How to Take Your Baby's Temperature

There are three main methods for taking a baby's temperature: in the ear, in the armpit or rectally. Using an oral thermometer isn't recommended until a child is 4 or 5 years old (they're too squirmy before that). Rectal temperature tends to be the most accurate, but we'll look at all three methods.

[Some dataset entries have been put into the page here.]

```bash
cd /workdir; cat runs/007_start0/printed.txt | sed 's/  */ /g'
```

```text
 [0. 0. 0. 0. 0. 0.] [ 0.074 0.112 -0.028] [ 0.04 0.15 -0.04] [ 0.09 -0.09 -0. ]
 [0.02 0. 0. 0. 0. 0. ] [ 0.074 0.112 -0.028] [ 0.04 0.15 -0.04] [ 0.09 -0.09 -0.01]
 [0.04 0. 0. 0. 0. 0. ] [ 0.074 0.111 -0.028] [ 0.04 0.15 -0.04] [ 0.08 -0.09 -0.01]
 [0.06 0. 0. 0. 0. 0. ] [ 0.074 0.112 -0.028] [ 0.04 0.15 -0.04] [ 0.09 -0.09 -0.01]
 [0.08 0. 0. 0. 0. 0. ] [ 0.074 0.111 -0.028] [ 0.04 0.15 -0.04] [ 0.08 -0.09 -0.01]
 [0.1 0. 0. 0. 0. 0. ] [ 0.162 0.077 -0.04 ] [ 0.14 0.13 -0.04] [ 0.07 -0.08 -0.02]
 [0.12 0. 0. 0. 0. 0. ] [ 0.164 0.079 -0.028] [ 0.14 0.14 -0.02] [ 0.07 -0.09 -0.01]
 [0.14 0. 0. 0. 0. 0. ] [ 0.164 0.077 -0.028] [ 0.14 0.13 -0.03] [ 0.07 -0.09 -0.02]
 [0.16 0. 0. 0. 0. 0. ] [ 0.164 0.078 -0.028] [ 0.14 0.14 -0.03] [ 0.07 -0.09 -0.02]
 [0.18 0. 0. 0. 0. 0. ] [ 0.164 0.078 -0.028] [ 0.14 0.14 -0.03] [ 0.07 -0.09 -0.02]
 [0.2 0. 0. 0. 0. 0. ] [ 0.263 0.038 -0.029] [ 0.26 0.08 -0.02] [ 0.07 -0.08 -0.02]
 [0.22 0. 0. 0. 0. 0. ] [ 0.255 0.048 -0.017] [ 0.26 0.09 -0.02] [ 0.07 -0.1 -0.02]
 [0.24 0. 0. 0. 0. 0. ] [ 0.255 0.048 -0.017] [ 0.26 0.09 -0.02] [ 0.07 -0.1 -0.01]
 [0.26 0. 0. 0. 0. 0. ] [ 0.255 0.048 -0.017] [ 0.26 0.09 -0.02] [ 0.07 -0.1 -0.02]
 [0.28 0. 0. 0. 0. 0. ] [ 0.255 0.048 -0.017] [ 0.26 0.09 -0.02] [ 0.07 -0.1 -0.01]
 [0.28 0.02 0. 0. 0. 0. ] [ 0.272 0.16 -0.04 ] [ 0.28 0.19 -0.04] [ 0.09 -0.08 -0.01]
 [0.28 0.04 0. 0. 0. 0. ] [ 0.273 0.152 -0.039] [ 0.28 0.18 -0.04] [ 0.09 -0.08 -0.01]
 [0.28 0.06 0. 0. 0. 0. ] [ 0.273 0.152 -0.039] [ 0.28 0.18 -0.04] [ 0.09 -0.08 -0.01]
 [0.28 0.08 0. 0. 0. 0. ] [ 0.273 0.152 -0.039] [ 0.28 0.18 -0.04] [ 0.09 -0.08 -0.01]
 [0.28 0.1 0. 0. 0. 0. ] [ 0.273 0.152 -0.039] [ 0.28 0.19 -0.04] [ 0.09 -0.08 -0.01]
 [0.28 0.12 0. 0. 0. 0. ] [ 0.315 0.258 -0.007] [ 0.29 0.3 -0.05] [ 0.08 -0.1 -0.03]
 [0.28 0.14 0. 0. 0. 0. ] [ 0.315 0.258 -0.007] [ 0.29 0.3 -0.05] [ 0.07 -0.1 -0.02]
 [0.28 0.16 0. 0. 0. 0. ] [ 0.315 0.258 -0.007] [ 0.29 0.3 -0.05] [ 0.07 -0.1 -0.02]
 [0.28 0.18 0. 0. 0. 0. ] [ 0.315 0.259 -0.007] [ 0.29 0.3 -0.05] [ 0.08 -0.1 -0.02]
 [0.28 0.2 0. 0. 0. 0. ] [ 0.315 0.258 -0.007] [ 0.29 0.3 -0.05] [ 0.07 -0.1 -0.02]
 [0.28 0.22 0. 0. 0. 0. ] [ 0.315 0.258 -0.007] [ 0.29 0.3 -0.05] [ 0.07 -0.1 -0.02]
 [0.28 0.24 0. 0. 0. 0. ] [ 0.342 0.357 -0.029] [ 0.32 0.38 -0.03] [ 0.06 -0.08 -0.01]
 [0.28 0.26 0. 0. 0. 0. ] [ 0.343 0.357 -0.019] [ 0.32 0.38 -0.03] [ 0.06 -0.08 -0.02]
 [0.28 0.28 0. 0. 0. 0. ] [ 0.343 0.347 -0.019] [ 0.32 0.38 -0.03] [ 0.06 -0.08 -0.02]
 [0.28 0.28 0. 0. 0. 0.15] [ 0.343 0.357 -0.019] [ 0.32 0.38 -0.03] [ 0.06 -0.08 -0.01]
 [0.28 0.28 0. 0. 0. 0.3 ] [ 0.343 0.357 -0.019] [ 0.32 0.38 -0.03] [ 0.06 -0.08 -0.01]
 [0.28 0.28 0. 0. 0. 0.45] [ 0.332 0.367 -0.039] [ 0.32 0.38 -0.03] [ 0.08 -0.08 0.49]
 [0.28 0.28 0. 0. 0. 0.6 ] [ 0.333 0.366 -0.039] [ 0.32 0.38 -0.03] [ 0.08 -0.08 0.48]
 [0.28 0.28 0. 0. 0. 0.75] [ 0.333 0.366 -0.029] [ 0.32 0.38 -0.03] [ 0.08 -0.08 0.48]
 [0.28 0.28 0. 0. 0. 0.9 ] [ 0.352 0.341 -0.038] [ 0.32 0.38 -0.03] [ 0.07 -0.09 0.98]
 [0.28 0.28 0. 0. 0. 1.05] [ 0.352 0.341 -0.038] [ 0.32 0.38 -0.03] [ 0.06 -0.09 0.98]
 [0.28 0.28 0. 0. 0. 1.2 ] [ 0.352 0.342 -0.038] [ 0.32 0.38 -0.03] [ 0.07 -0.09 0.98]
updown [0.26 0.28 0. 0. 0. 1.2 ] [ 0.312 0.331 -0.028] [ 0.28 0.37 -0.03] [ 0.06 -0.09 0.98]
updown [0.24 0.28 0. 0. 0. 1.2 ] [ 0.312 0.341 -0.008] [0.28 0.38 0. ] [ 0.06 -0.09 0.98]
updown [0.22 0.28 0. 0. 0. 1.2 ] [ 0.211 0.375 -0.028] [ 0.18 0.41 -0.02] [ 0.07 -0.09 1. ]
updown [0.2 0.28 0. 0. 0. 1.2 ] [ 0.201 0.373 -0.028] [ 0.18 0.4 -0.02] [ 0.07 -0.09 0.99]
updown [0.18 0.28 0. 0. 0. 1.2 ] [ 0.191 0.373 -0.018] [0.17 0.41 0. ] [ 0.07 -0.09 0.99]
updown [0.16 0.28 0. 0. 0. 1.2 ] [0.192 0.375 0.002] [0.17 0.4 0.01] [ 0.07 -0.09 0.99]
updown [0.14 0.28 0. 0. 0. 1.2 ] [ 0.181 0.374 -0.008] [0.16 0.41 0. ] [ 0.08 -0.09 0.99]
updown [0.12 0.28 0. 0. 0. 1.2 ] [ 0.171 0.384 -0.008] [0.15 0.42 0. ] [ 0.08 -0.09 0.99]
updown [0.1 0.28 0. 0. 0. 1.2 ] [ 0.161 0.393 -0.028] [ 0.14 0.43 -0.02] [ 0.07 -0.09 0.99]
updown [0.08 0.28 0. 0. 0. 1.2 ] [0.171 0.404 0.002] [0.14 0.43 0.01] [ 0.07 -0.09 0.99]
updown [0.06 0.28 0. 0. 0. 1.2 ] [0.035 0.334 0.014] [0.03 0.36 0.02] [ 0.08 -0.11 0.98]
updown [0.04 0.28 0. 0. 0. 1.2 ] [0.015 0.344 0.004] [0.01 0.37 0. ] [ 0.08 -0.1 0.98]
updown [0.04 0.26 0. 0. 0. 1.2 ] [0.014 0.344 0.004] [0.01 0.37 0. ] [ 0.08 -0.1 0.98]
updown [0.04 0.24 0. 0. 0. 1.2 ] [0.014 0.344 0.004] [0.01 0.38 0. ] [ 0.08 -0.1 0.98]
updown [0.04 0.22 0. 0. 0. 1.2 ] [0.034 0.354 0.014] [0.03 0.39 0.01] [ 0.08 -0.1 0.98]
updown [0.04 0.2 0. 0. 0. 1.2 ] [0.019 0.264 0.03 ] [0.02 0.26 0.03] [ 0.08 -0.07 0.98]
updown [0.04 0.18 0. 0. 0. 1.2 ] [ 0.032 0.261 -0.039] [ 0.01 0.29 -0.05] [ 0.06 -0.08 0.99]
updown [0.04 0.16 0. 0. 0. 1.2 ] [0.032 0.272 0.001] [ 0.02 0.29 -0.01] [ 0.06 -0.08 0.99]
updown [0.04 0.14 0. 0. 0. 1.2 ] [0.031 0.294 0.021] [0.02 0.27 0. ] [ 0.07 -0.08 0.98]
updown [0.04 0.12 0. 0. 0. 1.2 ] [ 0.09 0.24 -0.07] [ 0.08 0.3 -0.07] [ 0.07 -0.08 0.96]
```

Ear and Forehead Thermometers

The ear thermometer is a quick method to take a baby's temperature, but it also requires the most practice. Unless you get the sensor in the baby's ear exactly right, you won't get an accurate reading (it takes a few tries to get the hang of it). Ear thermometers can't be used on babies younger than 3 months, because their ear canals are too tiny. Once you're able to consistently get accurate readings, an ear thermometer can be very reliable.
The forehead scanning thermometers are digital and fairly easy to use on babies, but can be less accurate than the ear thermometers. Forehead thermometer measurements are comparable to an oral temperature from a quality thermometer that you might use for an older child, but are more manageable to use for a baby.

Armpit Temperature

This is a simple method that can be done when you're breastfeeding, or any time when your baby is calm and lying still. Undress him and place the tip of a digital thermometer in his armpit. Hold it in place with his arm until you can get a reading. While this is the simplest method, it's also the least accurate. External temperature can be up to 2 degrees cooler than an internal rectal reading.

Rectal Temperature

This gives the most accurate reading. Clean the thermometer first with soap and water, and coat the tip with a little bit of petroleum jelly. Lay your baby down on his back, or belly-down across your lap. Insert the thermometer into the rectum until the tip disappears (no more than about 2 centimeters) and hold it in place until the thermometer gives a reading. Gently remove it. This method can sometimes stimulate a bowel movement, so don't be surprised if he suddenly poops!

Additional Tips

  • If you use both rectal and armpit methods, use separate thermometers and label them clearly so they don't get mixed up.
  • Remember to cool your baby off before taking his temperature. You won't get an accurate reading right after he's been swaddled or just had a warm bath.

When to Call the Doctor

According to current recommended guidelines, you should call the doctor immediately if your baby's fever is:

  • Above 100.4 degrees F (if age is less than 3 months)
  • Above 101 degrees F (if age is 3 to 6 months)
  • Above 103 degrees F (if age is 6 months and up)
  • Anytime the fever is accompanied by additional symptoms like coughing, vomiting, diarrhea, an earache or any other worrying condition.